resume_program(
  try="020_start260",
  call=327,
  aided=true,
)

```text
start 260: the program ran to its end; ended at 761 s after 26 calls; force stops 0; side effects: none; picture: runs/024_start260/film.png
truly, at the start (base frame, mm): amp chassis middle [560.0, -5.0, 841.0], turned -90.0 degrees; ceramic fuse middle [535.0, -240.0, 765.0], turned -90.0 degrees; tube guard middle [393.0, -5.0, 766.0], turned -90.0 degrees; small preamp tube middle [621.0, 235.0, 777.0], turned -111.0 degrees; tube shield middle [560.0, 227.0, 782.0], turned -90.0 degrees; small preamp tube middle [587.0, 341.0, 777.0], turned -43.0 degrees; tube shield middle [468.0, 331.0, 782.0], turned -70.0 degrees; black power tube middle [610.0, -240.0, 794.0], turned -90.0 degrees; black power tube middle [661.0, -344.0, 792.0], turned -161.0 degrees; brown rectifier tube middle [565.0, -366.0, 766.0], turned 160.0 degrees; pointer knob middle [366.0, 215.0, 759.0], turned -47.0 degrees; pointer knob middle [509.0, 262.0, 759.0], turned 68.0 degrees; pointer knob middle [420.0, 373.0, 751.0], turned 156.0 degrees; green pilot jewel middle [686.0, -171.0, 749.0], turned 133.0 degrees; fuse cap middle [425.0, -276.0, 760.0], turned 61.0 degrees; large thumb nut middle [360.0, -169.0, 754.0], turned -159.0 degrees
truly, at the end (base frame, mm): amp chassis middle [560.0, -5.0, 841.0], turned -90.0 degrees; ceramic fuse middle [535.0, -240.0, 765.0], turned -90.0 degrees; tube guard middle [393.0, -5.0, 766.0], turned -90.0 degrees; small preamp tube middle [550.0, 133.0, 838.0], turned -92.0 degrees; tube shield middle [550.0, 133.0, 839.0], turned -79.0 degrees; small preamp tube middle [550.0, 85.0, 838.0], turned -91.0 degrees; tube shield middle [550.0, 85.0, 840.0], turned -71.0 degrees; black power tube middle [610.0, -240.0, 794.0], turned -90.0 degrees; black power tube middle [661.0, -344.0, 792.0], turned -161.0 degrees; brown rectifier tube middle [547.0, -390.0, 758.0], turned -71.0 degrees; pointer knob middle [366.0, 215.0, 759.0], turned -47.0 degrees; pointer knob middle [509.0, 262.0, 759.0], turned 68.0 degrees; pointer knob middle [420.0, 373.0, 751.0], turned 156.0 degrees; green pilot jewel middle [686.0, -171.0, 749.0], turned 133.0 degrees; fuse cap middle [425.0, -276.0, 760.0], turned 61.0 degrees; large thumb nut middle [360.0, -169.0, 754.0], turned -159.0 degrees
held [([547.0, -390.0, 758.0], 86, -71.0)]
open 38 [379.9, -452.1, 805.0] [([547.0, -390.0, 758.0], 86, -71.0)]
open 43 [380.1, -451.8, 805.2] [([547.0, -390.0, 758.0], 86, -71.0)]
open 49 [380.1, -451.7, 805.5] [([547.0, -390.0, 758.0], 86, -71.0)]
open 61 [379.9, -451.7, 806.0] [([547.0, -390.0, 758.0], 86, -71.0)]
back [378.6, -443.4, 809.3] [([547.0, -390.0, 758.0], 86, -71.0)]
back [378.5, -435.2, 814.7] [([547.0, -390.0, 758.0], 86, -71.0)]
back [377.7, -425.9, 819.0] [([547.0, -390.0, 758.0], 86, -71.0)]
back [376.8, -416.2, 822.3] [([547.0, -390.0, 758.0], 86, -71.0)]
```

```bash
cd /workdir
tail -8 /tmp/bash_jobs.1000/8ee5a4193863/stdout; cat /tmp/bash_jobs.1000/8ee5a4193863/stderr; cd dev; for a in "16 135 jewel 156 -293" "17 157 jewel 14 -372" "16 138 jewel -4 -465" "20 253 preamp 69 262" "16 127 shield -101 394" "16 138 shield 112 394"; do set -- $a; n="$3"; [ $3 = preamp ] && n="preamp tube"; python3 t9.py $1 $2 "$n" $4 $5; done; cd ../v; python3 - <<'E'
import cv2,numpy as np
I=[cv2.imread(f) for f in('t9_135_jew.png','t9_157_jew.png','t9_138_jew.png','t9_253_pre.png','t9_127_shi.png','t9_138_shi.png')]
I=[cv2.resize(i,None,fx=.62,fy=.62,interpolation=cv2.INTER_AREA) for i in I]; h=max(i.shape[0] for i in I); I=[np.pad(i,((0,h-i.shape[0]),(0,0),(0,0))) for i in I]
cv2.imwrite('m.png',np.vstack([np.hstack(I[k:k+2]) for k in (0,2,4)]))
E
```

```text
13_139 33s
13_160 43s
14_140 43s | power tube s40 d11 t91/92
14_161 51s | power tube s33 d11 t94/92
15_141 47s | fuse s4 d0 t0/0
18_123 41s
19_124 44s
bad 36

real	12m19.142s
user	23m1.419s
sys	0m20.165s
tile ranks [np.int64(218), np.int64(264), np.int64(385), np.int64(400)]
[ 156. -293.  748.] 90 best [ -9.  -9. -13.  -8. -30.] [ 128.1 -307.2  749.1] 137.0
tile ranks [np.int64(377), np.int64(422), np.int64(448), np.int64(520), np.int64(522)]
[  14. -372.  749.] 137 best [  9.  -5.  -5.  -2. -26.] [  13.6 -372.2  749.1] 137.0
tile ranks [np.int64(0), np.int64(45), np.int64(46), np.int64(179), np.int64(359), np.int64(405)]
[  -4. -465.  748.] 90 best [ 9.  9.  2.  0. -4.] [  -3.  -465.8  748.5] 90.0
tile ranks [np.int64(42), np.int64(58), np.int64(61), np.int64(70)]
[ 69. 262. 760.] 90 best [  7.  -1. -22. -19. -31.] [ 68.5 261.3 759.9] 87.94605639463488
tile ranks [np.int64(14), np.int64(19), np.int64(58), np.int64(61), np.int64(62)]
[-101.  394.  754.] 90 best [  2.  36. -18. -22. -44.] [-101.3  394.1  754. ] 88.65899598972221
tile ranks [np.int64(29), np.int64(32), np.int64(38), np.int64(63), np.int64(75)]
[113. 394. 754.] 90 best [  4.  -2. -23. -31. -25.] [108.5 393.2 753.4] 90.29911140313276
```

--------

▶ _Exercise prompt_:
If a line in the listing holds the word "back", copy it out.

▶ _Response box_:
back [378.6, -443.4, 809.3] [([547.0, -390.0, 758.0], 86, -71.0)]
back [378.5, -435.2, 814.7] [([547.0, -390.0, 758.0], 86, -71.0)]
back [377.7, -425.9, 819.0] [([547.0, -390.0, 758.0], 86, -71.0)]
back [376.8, -416.2, 822.3] [([547.0, -390.0, 758.0], 86, -71.0)]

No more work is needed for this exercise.